Low-Impact Car Accident

Did you know that there are different types of car accident injuries? Most people only think about the neck and back when they think about car accident injuries, but many other body parts can be injured in a car accident. This blog post will discuss some of the most common low-impact car accident injuries. Keep reading to learn more!

Bone Fractures And Breaks

Low-impact car accidents are less likely to cause serious injury than high-speed collisions, but they can still result in bone fractures and breaks. The most common type of fracture caused by a low-impact accident is a compression fracture, which occurs when the bones are crushed together. It can happen when the vehicle is hit from the side or rear, causing the occupants to be forced forward into their seat belts. Low-impact collisions can also cause distraction fractures, which occur when the bone is pulled apart by the force of the impact. These fractures typically occur in the arm or leg bones and can be very painful.
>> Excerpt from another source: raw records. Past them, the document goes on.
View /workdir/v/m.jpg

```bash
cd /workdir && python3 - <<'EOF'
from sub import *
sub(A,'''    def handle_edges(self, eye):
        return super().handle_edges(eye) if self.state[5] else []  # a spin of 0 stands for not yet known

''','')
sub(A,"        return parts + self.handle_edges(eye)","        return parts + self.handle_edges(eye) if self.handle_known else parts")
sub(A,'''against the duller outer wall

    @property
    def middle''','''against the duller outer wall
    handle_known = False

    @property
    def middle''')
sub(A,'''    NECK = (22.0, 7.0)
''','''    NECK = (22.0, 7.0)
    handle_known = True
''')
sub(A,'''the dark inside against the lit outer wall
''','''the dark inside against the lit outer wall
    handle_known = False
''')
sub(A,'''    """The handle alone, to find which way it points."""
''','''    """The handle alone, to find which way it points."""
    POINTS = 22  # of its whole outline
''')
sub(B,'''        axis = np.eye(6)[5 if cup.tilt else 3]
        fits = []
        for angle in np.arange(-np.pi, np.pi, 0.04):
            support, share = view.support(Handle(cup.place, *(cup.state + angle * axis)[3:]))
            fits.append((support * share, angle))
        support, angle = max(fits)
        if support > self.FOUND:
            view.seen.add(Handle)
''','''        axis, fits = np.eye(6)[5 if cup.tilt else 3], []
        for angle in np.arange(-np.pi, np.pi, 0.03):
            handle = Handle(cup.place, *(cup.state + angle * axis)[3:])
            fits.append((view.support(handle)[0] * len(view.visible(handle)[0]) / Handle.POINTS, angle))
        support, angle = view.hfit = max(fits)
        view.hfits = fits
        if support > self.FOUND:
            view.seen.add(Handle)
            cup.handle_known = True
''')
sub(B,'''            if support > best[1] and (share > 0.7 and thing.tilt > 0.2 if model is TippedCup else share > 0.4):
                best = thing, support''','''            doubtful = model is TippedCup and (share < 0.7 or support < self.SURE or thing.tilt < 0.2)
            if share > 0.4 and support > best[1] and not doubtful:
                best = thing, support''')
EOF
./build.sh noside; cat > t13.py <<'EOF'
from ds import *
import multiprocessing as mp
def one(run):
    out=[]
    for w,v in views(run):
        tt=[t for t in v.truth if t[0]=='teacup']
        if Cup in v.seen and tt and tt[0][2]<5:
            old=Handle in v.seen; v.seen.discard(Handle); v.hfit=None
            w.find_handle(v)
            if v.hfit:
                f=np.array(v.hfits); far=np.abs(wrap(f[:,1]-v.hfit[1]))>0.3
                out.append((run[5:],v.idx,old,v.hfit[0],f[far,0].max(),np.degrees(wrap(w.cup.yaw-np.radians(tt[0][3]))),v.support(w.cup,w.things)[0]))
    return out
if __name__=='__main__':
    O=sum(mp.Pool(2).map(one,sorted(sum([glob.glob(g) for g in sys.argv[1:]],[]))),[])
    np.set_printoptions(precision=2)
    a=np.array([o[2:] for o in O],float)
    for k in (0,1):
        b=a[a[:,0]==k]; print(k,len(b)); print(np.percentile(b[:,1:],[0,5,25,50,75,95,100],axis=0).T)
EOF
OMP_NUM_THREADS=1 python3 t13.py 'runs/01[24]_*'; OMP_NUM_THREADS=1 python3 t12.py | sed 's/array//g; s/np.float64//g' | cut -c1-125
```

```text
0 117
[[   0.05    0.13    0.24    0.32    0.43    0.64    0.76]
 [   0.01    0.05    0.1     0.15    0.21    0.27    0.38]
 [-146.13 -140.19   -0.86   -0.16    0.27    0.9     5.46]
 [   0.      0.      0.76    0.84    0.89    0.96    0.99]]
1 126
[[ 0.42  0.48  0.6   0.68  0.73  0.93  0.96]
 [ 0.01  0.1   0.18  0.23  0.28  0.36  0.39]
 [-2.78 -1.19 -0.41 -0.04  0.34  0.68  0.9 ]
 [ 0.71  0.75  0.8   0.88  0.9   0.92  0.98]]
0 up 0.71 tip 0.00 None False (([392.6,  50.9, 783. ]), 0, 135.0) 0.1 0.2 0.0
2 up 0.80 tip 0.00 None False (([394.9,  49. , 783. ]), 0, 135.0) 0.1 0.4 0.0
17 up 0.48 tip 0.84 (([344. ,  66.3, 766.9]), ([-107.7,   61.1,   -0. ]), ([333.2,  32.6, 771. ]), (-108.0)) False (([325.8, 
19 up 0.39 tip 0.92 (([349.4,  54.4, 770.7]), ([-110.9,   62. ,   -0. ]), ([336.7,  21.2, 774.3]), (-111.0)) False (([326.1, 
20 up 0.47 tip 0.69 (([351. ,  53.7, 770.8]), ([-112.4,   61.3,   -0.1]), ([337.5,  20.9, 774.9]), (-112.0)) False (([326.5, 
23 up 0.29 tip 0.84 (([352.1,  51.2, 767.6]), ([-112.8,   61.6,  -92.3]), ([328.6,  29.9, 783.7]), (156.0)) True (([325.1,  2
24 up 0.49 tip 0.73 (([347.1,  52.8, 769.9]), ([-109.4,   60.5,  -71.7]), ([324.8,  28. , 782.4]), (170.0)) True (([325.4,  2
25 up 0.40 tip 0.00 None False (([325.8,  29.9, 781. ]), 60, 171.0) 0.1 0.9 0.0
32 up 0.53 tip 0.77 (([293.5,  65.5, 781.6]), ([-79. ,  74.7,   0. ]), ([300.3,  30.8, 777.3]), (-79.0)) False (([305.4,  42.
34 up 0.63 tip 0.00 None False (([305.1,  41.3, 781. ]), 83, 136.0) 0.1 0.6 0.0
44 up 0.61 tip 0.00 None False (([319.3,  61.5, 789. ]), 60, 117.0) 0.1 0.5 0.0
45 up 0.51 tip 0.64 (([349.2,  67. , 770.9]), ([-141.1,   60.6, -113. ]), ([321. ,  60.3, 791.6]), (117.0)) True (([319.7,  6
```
If you have been injured in a low-impact car accident, it is vital to seek medical attention as soon as possible to avoid any long-term damage.

Soft Tissue Injuries

Low-impact car accidents are often dismissed as minor, but their injuries are genuine and can impact a person’s life. A low-impact car accident is defined as an accident in which the damage to the vehicle is minor, and there is little or no visible damage to the occupants. However, the occupants can sustain soft tissue injuries even in these accidents. These injuries can occur when the body is jarred by the sudden stop of the car, resulting in strains or sprains. In more severe cases, the impact force can cause significant damage to muscles, tendons, and ligaments.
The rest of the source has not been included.